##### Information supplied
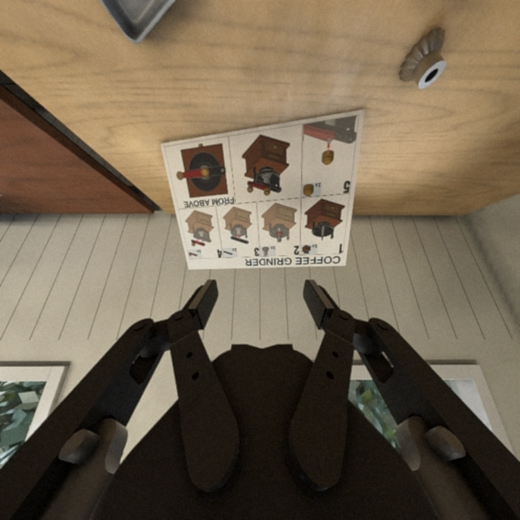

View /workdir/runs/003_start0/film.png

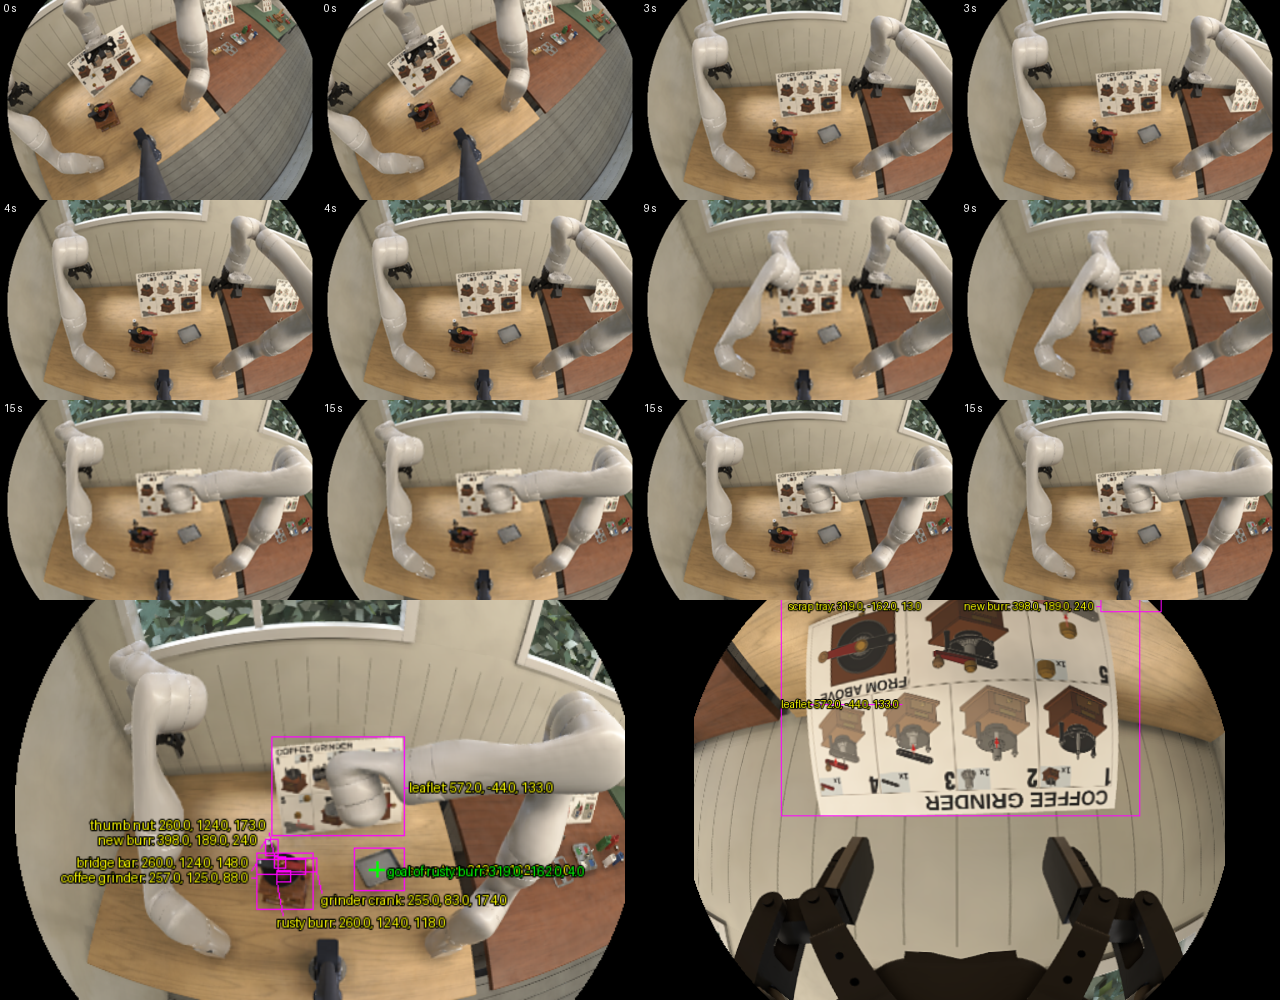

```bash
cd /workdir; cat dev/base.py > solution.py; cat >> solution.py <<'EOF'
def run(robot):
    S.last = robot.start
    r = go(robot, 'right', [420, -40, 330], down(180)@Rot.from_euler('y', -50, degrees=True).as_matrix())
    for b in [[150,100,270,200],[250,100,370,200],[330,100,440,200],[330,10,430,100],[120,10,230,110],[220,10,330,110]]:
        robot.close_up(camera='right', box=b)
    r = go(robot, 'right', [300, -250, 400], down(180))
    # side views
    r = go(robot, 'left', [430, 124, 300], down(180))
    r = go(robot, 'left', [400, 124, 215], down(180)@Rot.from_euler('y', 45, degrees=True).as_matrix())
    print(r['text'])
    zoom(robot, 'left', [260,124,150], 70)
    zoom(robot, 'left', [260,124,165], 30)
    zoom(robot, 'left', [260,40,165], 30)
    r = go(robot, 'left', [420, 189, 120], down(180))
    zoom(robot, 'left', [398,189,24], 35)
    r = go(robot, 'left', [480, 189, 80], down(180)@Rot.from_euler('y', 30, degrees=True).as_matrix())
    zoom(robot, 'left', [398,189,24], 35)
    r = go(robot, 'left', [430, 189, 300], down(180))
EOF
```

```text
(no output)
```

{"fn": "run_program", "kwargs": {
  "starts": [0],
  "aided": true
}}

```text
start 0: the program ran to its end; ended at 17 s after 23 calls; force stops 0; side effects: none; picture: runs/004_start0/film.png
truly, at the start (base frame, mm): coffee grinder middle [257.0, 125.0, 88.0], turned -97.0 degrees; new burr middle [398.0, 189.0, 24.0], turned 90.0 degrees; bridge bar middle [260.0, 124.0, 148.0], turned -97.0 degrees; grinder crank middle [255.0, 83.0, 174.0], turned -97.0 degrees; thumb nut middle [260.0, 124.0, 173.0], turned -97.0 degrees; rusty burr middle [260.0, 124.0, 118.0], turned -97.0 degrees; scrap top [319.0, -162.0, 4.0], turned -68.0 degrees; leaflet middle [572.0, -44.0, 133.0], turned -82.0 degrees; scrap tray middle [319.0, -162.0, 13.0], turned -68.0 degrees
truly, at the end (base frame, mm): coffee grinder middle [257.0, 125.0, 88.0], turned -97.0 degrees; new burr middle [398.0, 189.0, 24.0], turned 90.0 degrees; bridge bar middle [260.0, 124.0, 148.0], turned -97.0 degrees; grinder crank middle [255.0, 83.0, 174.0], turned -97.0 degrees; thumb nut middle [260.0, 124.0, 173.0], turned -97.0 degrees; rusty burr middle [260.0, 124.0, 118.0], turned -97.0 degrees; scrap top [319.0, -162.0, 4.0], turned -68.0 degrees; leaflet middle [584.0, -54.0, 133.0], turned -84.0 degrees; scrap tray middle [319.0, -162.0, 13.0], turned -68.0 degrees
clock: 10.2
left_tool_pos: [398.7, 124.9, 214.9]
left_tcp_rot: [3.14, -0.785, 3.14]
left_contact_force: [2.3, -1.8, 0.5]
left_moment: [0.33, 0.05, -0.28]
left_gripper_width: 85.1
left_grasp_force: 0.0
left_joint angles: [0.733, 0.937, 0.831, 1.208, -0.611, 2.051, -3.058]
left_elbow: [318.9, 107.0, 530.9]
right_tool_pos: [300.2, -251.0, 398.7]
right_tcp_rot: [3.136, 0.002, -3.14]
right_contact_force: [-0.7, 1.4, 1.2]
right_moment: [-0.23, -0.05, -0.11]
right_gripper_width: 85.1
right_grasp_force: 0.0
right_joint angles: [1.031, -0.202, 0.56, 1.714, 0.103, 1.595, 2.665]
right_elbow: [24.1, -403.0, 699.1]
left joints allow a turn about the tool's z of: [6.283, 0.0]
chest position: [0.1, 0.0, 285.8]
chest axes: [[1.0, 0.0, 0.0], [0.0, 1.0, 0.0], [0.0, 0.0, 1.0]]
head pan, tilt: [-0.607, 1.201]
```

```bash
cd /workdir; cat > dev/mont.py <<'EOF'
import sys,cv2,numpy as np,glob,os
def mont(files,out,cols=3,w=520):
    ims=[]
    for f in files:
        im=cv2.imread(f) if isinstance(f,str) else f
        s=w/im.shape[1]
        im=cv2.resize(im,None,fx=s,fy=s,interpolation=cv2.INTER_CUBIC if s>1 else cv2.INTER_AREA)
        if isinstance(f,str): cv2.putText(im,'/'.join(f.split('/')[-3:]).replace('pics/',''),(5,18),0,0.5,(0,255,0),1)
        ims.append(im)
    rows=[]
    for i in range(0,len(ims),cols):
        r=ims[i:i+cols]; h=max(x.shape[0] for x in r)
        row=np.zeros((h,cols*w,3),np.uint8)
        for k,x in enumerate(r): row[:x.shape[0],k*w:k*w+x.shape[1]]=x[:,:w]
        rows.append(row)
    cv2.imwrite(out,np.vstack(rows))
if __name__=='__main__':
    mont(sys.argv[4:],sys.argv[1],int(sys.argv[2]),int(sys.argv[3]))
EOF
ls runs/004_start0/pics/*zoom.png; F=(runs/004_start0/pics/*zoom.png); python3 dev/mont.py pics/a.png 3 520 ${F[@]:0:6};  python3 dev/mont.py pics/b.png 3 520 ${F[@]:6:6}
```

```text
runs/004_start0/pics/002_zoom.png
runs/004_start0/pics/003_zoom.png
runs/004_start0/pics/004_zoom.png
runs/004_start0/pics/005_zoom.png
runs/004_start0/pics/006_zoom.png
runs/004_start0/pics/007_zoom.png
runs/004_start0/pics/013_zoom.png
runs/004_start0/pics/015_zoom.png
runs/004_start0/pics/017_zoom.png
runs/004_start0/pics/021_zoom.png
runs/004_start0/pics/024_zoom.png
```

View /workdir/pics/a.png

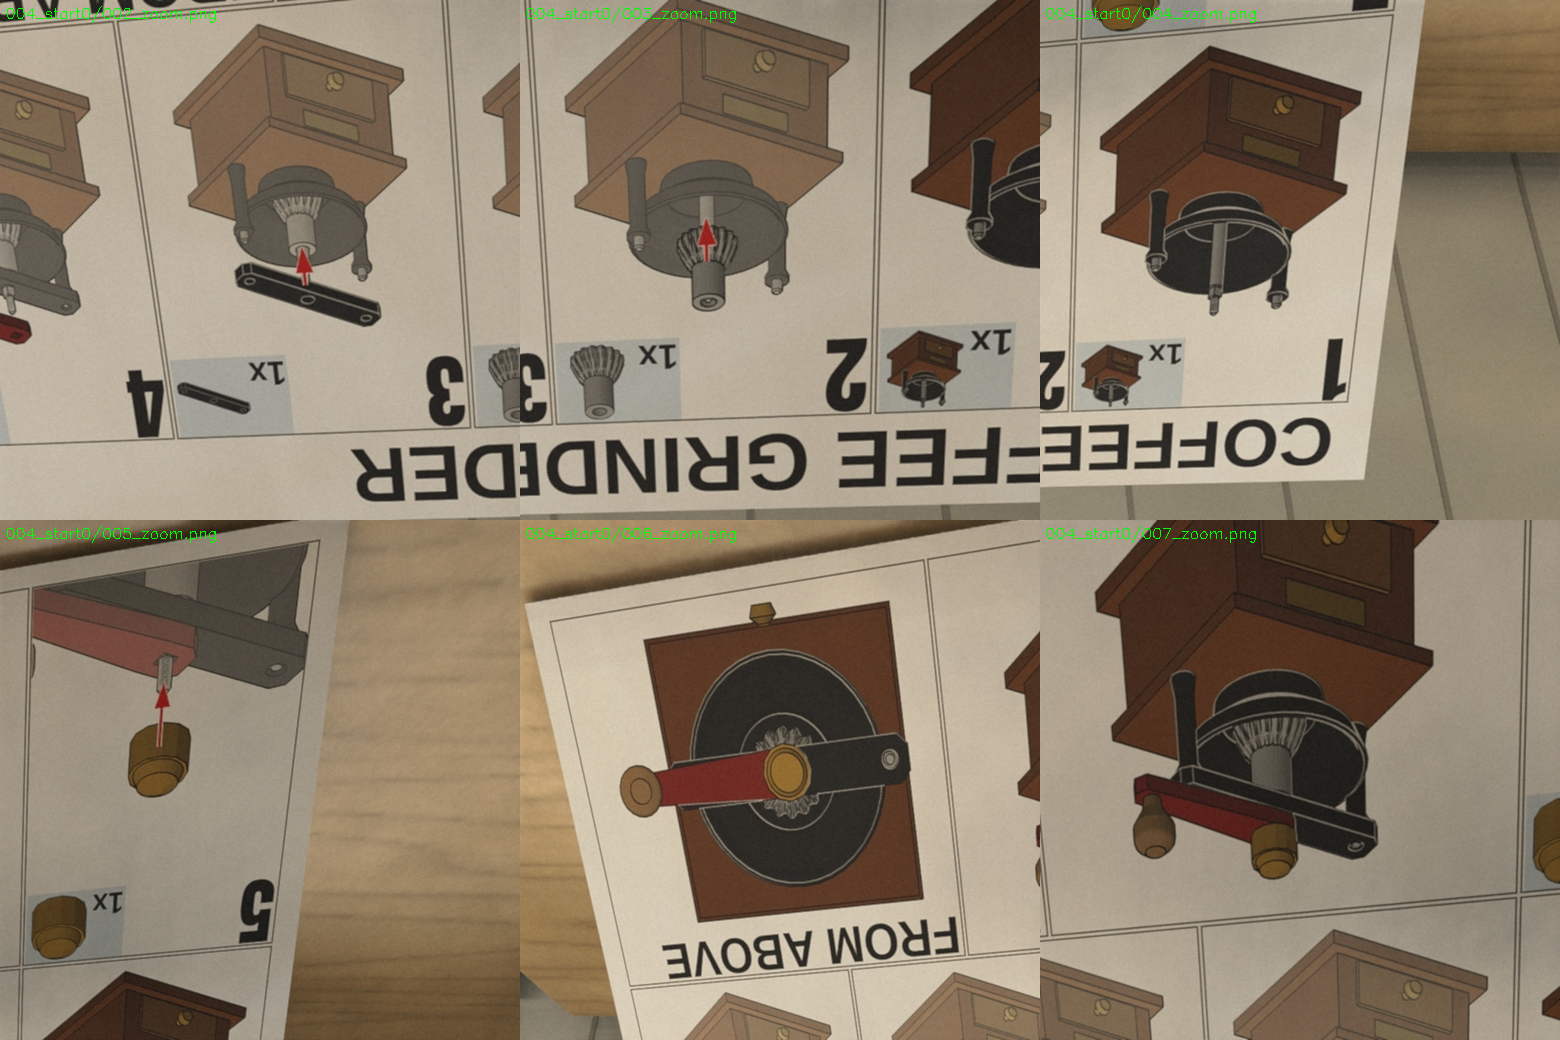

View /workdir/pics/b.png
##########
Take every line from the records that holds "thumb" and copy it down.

truly, at the start (base frame, mm): coffee grinder middle [257.0, 125.0, 88.0], turned -97.0 degrees; new burr middle [398.0, 189.0, 24.0], turned 90.0 degrees; bridge bar middle [260.0, 124.0, 148.0], turned -97.0 degrees; grinder crank middle [255.0, 83.0, 174.0], turned -97.0 degrees; thumb nut middle [260.0, 124.0, 173.0], turned -97.0 degrees; rusty burr middle [260.0, 124.0, 118.0], turned -97.0 degrees; scrap top [319.0, -162.0, 4.0], turned -68.0 degrees; leaflet middle [572.0, -44.0, 133.0], turned -82.0 degrees; scrap tray middle [319.0, -162.0, 13.0], turned -68.0 degrees
truly, at the end (base frame, mm): coffee grinder middle [257.0, 125.0, 88.0], turned -97.0 degrees; new burr middle [398.0, 189.0, 24.0], turned 90.0 degrees; bridge bar middle [260.0, 124.0, 148.0], turned -97.0 degrees; grinder crank middle [255.0, 83.0, 174.0], turned -97.0 degrees; thumb nut middle [260.0, 124.0, 173.0], turned -97.0 degrees; rusty burr middle [260.0, 124.0, 118.0], turned -97.0 degrees; scrap top [319.0, -162.0, 4.0], turned -68.0 degrees; leaflet middle [584.0, -54.0, 133.0], turned -84.0 degrees; scrap tray middle [319.0, -162.0, 13.0], turned -68.0 degrees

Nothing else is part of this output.